Big night for blind Massachusetts high school teen

Updated


BOSTON, May 25 (Reuters) - Precious Perez slipped into her full-length strapless prom gown and said it made her feel like storybook royalty, an experience shared by many of her peers at high schools across the United States.

Blind since birth, Perez, could not see the dress's mint green color, but said that did not limit her ability to enjoy the formal dance, a common rite of passage for American teens.

Perez, 18, described the gown she would put on in the small, comfortable apartment she lives in with her mother and four year-old brother J.J. as "kind of like a more toned-down version of a Disney princess dress. It makes me feel all elegant and special."

The practical teen with a bright laugh attends the same public high school as her sighted friends and was eager for the experience.

"I always thought that I might end up going.

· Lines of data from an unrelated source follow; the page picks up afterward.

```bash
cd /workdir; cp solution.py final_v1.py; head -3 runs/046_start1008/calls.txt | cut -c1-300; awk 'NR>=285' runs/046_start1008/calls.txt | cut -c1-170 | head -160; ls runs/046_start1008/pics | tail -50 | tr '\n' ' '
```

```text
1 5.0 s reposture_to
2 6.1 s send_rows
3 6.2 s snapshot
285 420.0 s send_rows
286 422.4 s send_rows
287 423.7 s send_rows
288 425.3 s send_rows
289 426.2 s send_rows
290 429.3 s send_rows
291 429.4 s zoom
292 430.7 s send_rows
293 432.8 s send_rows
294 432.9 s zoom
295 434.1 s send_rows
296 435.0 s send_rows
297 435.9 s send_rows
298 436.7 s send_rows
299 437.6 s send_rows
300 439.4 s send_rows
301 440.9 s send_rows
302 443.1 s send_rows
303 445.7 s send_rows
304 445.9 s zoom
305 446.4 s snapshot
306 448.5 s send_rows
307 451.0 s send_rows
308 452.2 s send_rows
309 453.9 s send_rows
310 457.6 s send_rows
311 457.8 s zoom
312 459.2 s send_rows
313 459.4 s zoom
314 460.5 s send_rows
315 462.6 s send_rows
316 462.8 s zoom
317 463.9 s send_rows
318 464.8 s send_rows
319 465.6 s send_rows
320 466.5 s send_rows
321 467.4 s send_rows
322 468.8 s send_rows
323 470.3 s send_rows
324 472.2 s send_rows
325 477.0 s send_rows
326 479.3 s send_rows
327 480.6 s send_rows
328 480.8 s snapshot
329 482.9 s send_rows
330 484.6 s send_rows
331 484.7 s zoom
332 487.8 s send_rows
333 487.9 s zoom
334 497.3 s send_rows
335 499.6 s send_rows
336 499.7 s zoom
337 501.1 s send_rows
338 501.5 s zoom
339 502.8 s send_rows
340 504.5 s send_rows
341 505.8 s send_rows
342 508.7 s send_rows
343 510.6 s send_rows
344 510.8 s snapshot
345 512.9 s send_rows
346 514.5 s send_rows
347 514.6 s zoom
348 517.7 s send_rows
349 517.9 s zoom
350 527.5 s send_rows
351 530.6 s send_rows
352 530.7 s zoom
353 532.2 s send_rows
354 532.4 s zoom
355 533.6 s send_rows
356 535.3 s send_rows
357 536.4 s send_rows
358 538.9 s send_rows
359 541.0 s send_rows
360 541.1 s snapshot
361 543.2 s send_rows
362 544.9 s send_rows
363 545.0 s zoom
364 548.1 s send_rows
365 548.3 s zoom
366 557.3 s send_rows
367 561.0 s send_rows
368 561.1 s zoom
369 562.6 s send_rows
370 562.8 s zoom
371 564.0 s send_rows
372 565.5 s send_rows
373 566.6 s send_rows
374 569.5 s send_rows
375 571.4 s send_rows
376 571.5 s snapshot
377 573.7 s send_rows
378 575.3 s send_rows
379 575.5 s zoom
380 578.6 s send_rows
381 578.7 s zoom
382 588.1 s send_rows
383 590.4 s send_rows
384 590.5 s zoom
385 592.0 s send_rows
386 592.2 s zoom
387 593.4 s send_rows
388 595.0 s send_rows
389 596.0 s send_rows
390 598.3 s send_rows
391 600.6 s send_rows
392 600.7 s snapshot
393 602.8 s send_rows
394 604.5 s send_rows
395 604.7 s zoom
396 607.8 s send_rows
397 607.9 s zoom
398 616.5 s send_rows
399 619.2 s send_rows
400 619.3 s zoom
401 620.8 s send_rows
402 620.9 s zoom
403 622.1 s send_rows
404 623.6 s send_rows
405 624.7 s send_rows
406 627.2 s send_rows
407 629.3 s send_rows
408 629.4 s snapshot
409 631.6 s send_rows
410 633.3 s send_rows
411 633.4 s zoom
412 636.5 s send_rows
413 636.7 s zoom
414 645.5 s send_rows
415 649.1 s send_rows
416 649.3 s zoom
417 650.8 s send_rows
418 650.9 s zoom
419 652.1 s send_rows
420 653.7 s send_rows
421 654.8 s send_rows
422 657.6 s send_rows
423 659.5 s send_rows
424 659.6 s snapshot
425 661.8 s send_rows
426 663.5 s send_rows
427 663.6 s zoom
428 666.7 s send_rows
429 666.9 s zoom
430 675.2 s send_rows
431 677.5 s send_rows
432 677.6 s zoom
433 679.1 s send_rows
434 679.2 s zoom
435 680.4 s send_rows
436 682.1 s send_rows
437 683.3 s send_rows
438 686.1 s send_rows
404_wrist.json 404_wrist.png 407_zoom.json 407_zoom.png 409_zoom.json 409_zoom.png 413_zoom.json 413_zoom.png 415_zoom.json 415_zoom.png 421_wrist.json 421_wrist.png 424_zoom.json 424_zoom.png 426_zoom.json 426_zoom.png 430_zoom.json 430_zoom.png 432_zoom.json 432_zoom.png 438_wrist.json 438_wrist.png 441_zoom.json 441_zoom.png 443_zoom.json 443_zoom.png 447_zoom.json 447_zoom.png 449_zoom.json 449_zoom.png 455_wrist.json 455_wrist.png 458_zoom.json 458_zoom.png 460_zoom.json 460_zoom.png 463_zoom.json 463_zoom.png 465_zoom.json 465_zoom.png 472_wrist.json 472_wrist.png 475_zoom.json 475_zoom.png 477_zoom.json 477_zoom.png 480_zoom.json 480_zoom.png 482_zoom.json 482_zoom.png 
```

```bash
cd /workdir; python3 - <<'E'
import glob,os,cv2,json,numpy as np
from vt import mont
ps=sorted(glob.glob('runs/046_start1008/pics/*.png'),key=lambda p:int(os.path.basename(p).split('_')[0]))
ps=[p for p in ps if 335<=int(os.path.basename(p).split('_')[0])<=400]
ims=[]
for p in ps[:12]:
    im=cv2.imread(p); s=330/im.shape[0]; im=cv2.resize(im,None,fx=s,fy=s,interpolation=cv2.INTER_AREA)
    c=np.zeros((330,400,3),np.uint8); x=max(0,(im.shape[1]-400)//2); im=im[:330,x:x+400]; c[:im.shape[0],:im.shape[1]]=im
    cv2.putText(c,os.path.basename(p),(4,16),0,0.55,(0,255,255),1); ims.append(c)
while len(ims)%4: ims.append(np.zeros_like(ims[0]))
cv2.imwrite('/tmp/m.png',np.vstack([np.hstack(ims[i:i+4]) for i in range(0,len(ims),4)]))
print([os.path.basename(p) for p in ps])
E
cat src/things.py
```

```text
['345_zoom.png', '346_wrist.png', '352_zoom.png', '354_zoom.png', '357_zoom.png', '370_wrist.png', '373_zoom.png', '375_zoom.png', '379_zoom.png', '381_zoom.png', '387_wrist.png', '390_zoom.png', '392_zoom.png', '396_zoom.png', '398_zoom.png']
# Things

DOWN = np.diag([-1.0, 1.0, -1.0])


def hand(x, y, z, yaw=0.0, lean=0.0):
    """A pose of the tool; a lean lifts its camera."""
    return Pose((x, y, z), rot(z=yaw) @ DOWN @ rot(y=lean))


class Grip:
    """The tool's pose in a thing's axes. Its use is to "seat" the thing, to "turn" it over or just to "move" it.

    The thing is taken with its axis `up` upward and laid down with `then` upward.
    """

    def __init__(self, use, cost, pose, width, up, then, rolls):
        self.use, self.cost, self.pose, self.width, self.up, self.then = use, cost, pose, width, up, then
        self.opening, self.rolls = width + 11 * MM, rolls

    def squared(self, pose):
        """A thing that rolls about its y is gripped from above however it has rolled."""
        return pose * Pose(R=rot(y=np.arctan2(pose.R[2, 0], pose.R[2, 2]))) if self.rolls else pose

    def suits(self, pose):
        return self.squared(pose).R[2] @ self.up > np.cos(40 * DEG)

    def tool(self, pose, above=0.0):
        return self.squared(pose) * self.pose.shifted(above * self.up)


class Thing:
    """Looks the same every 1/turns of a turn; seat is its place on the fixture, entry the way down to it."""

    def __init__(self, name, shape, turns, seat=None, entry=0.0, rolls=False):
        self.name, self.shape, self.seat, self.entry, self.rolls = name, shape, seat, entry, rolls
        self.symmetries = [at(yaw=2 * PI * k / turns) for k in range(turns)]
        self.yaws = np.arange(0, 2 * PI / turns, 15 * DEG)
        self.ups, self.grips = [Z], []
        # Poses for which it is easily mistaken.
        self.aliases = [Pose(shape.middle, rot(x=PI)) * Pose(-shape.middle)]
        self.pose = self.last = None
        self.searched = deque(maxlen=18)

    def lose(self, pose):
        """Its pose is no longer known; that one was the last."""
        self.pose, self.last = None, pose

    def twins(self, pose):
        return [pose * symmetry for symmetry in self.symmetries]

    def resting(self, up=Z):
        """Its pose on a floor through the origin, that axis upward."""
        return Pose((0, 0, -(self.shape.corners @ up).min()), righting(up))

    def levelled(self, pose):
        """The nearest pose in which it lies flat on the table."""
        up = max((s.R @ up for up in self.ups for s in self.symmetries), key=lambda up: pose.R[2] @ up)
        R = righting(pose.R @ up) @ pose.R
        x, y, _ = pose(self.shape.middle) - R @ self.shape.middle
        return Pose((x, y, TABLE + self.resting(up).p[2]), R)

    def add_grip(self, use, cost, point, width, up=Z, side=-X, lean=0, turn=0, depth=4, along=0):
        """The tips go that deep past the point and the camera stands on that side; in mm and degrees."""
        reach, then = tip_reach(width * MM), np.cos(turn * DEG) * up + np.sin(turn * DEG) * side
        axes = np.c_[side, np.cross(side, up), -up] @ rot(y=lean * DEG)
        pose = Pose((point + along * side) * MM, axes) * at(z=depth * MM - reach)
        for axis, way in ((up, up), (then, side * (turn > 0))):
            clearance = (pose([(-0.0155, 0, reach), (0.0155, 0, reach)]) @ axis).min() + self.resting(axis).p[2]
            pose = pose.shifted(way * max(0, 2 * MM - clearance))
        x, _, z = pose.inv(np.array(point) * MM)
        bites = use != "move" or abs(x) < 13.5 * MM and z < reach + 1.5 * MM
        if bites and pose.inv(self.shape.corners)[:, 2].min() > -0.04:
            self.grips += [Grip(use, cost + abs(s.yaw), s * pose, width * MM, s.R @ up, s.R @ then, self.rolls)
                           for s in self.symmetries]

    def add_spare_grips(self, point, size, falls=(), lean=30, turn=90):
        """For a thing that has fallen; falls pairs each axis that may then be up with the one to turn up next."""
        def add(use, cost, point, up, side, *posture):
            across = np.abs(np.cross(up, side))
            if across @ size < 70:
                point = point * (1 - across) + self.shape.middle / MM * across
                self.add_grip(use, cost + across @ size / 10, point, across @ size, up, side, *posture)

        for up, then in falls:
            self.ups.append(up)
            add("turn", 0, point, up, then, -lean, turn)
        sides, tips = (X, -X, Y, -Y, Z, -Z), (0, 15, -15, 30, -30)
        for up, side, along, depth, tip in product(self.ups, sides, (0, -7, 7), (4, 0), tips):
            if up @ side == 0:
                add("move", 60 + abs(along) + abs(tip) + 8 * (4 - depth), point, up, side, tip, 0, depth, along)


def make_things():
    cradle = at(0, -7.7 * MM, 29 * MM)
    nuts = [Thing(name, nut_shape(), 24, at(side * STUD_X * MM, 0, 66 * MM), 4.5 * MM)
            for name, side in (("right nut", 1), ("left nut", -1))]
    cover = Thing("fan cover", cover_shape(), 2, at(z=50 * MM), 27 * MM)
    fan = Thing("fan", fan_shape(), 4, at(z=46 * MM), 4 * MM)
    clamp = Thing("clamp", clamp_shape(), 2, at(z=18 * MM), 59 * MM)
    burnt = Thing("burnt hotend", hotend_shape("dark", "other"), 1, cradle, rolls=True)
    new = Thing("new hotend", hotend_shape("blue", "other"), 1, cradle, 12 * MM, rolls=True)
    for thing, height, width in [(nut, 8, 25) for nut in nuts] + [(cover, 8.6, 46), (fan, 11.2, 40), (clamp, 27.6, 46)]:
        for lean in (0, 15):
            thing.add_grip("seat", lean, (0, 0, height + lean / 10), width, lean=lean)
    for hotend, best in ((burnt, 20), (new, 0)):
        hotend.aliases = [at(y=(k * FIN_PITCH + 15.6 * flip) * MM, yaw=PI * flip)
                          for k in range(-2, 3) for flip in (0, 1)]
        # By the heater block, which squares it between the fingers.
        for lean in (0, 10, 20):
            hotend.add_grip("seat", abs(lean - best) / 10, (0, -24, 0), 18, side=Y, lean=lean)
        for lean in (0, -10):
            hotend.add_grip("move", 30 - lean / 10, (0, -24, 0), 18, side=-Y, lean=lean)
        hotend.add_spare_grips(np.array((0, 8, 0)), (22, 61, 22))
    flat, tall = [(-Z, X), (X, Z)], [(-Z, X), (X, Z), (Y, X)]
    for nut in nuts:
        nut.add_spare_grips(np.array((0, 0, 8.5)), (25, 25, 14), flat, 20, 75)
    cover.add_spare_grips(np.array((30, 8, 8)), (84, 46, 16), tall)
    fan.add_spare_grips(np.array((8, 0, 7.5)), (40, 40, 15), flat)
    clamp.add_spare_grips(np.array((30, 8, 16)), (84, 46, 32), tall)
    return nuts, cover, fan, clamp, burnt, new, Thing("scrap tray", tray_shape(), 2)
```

I didn't really know though," she said.

Asked about her prom date, Perez says she and Maddy Wilson are "like step-sisters, best friends who grew up together." The two were inseparable at the prom, held in the ballroom of a nearby hotel in Boston, from dinner to ice cream sundaes and, of course, packing onto a small dance floor with hundreds of her classmates.

"All of the Spanish music was my favorite," said Perez, whose mother is of Puerto Rican descent. "It's in my blood."

Her mother, Jennifer Alvarez, took Perez for a manicure, pedicure and hair straightening and cut in their working-class hometown of Chelsea, Massachusetts, just outside Boston, a few days ahead of the prom and admitted to some jitters about her daughter growing up and heading out on her own.

"I wanted her to go to prom because that's a big experience in someone's life. You only get one time," Alvarez said, months before Perez is to head off to a new life at Boston's Berkeley College of Music, where she will study vocal performance and face new living arrangements at the school's downtown dormitories.

"She's going off to college. There's going to be parties. She's going to get invited out to a bar or out to a club, and it's terrifying," Alvarez said. "I'm ecstatic for her because this is what I want for her."